Saúde

Lula inicia tratamento complementar contra câncer de pele após retirada de tumor

Presidente fará sessões de radioterapia no couro cabeludo para prevenir retorno de carcinoma basocelular, tipo mais comum de câncer de pele.

Kenar Lima/Bastidores do Tocantins 

O presidente Luiz Inácio Lula da Silva (PT) iniciou nesta segunda-feira, 25, um tratamento complementar de radioterapia superficial no couro cabeludo após a retirada de um carcinoma basocelular, tipo mais frequente de câncer de pele no Brasil. Segundo informações divulgadas pelo Hospital Sírio-Libanês, o tratamento possui caráter preventivo e não deve provocar efeitos colaterais significativos.

O carcinoma basocelular representa cerca de 80% dos casos de câncer de pele não melanoma diagnosticados no país, conforme dados do Instituto Nacional de Câncer (Inca). Apesar de raramente provocar metástase, especialistas alertam que a doença pode crescer lentamente e causar destruição de tecidos e deformidades quando não tratada precocemente.

A lesão retirada de Lula estava localizada no couro cabeludo e, segundo a equipe médica, não apresentou disseminação para outras partes do corpo. Após a cirurgia realizada em abril, os médicos optaram pela radioterapia complementar para reduzir o risco de retorno da doença.

O que é o carcinoma basocelular

O carcinoma basocelular surge nas células basais da pele, localizadas na camada mais profunda da epiderme. O tumor aparece principalmente em áreas frequentemente expostas ao sol, como rosto, pescoço, orelhas e couro cabeludo.

Especialistas explicam que o tumor costuma apresentar crescimento lento e local, raramente gerando metástases. No entanto, quando negligenciado, pode atingir cartilagens, ossos e estruturas profundas da face.

Entre os sintomas mais comuns estão:

  • feridas que não cicatrizam;
  • lesões que coçam ou sangram;
  • crostas persistentes;
  • pequenos nódulos brilhantes ou avermelhados;
  • manchas que descamam repetidamente.

Exposição ao sol é principal fator de risco

O principal fator associado ao desenvolvimento do carcinoma basocelular é a exposição prolongada ao sol sem proteção adequada ao longo da vida.

Pessoas de pele clara, olhos claros, trabalhadores expostos diariamente ao sol e indivíduos com histórico de queimaduras solares possuem maior risco de desenvolver a doença. O câncer também é mais comum após os 40 anos de idade.

No caso do couro cabeludo, o risco aumenta em pessoas com calvície ou rarefação capilar, devido à maior exposição da região à radiação ultravioleta.

Radioterapia será preventiva

Segundo o Hospital Sírio-Libanês, Lula fará 15 sessões de radioterapia superficial.

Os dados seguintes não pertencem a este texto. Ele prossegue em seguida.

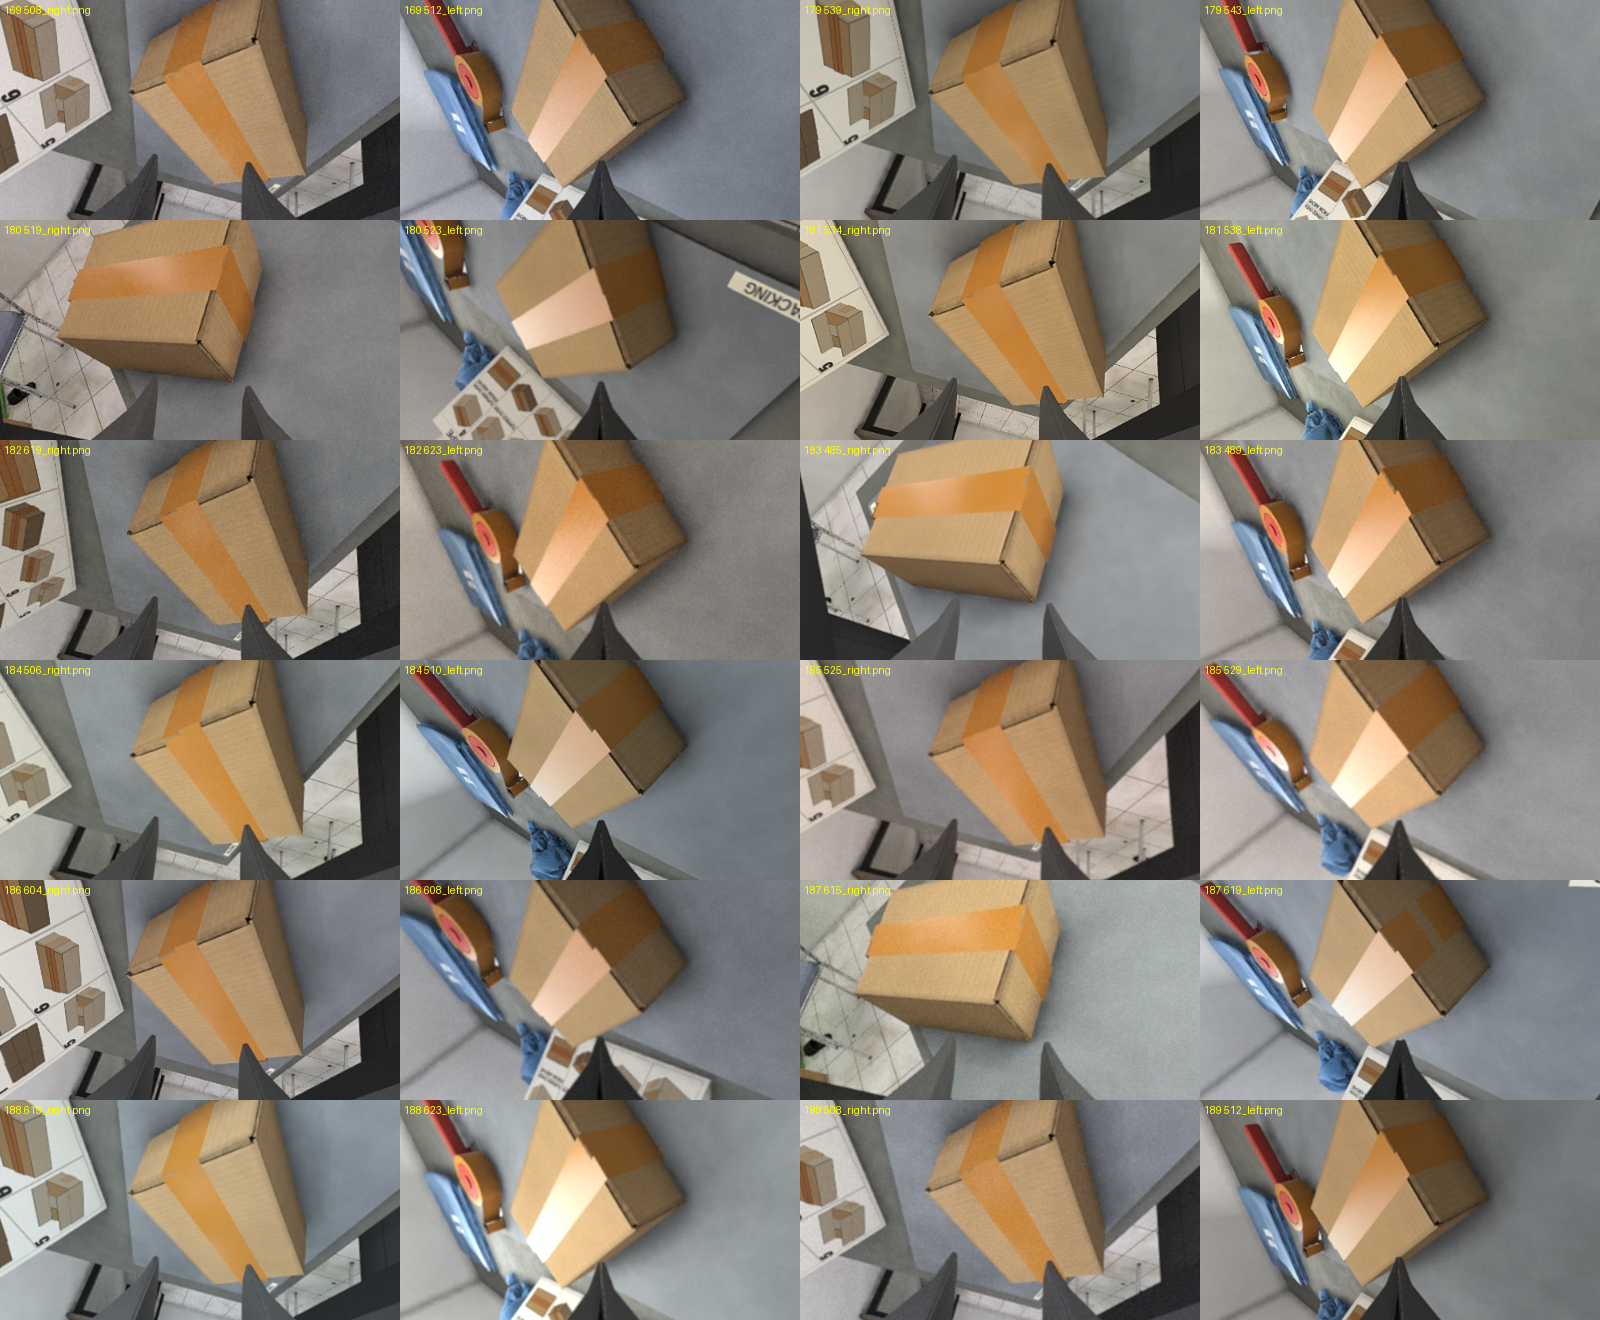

O tratamento utiliza radiação de baixa profundidade concentrada na pele, sem atingir órgãos internos.

A radioterapia costuma ser indicada em casos nos quais:

  • o tumor está localizado em regiões delicadas;
  • há risco de células microscópicas remanescentes;
  • as margens cirúrgicas foram reduzidas;
  • a lesão apresenta maior risco de retorno.

Especialistas afirmam que a combinação entre cirurgia e radioterapia pode elevar as taxas de cura para até 95%.

As sessões devem durar cerca de 10 minutos e, segundo os médicos, não devem interferir na rotina diária do presidente.

Acompanhamento é essencial

Dermatologistas alertam que pacientes que já tiveram carcinoma basocelular possuem maior risco de desenvolver novas lesões no futuro e precisam manter acompanhamento médico periódico.

A prevenção continua baseada principalmente em:

  • uso diário de protetor solar;
  • utilização de chapéus e bonés;
  • roupas com proteção UV;
  • evitar exposição intensa ao sol entre 10h e 16h.